I will say this. You can talk about the “original” IANA data as if it were holy and legitimate, but if in fact the US does make a change that ORSN refuses to accept it, we all know where we stand. Because IANA is nothing but a U.S. government contractor at the moment, and has been since October 1998.

Markus Grundmann  –  Oct 12, 2005 8:02 AM

Dear Milton Mueller.
From my side I think we close now this thread. Sorry for some words of me but
I can’t hear any more sayings like “ORSN is bad. Evil on Earth. Split XYZ” ...
We want an internet controlled by an international organization. Not more!

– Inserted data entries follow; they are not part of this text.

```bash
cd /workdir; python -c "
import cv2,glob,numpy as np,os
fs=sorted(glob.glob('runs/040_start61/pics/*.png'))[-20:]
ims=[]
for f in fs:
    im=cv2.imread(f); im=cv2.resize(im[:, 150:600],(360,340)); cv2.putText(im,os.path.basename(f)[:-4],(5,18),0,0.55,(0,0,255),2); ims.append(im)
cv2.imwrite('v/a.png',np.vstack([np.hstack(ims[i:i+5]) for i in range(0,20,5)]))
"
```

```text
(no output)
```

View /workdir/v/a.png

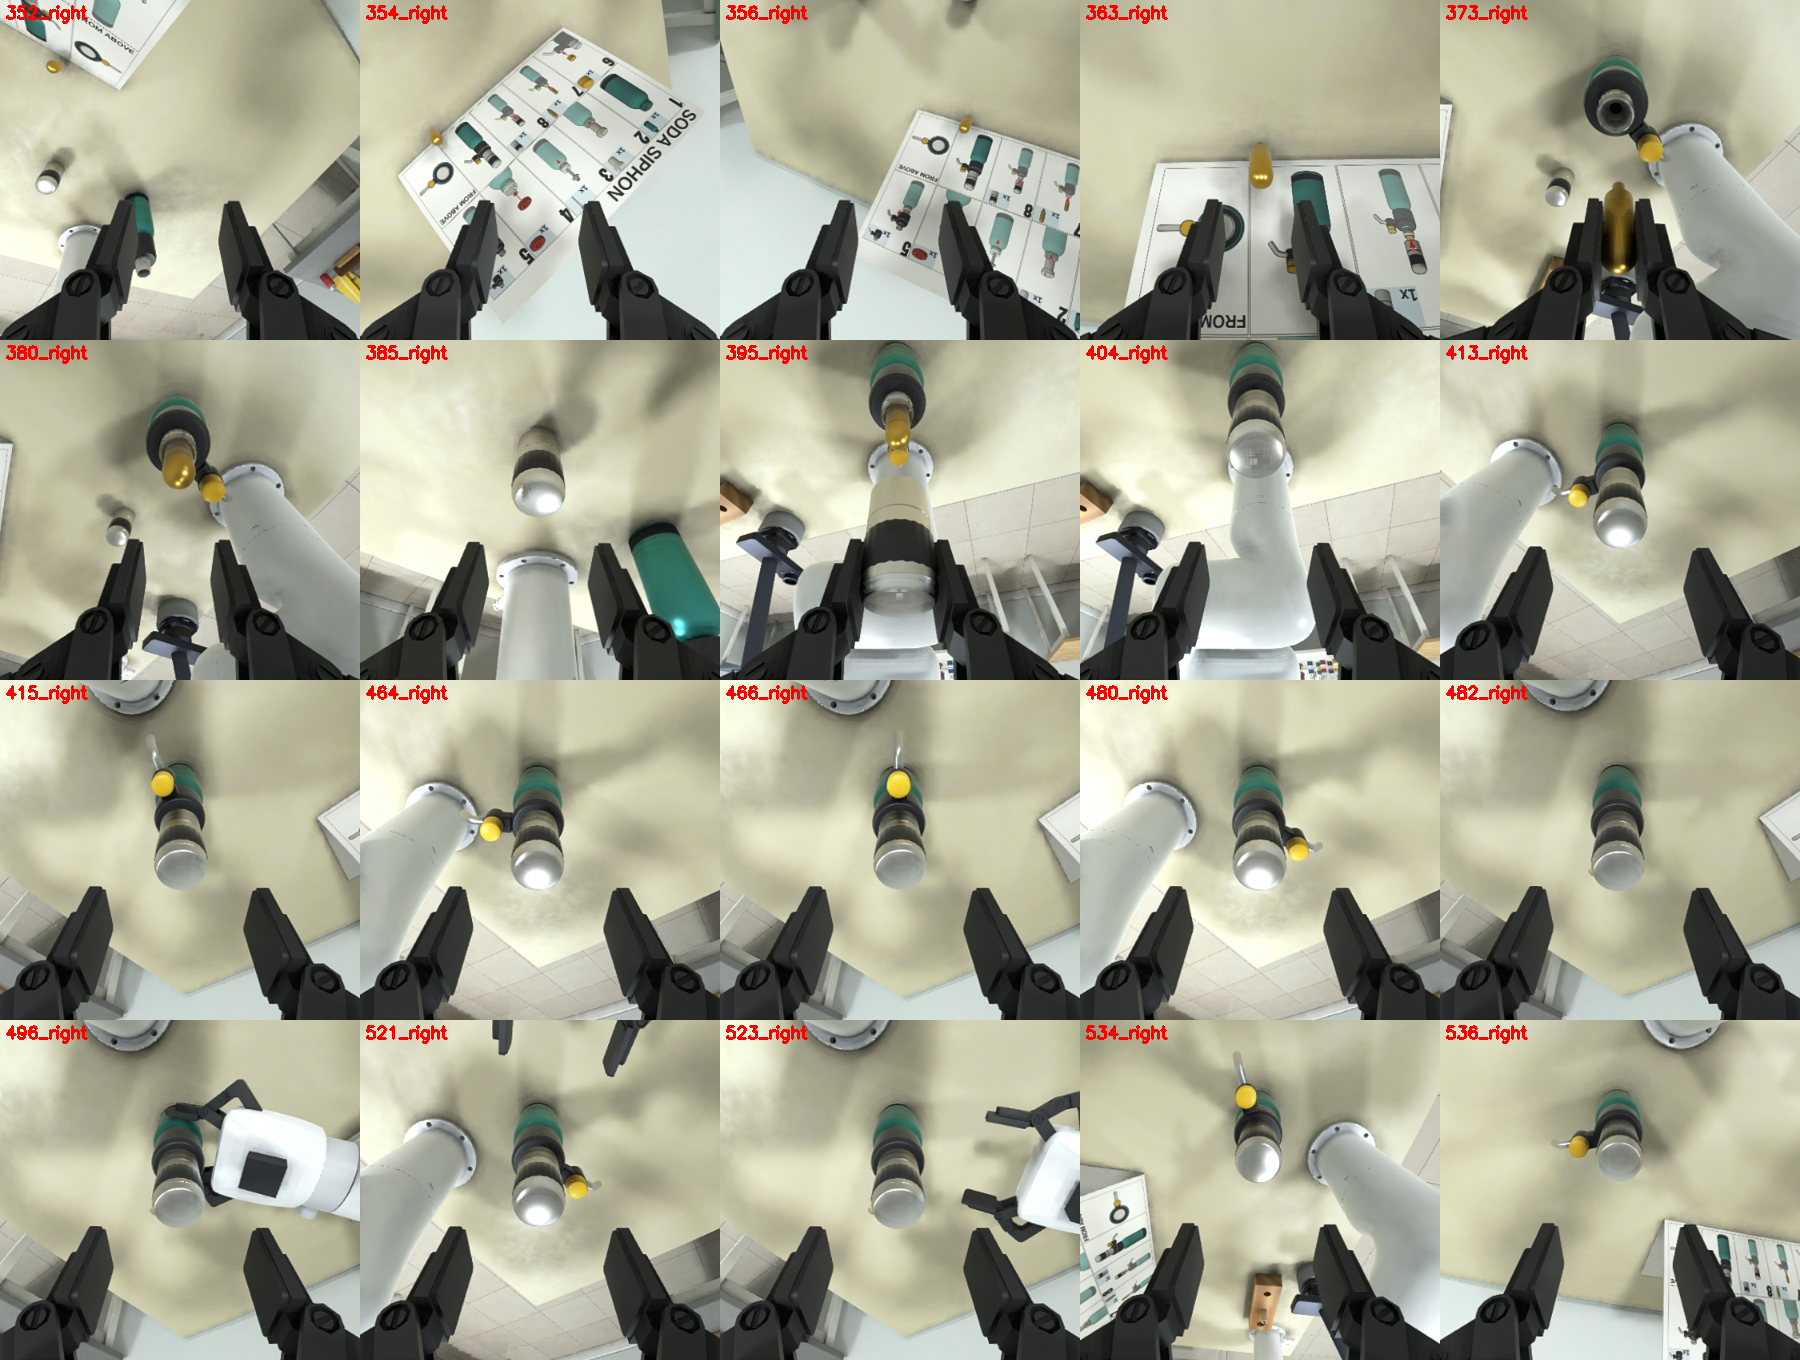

David Conrad  –  Oct 15, 2005 6:38 PM


You’ve merged the concept of the Internet namespace and the implementation of that namespace.  ORSN has implemented the Internet namespace on a different set of IP addresses than the ones the vast majority of Internet users use.  That’s all.

If/when ORSN refuses to replicate all changes to the Internet namespace published by ICANN (or Verisign or USDoC, depending on your point of view) , only then will there be an alternate name space. 

What ORSN is doing isn’t particularly new or interesting—I suspect lots of folks who are nervous about a (D)DoS taking out the root servers have replicated the root zone into their name servers.  It would be nice if the root zone were actually signed so folks who do this (and the folks who rely on the replicated root zone) could have some assurance the zone they are using hasn’t been mangled (for some value of that variable).

From my perspective, Paul’s participation has generated a tempest in a teapot.


McTim  –  Oct 26, 2005 8:56 PM


The IANA function has been a USG contract long before ‘98.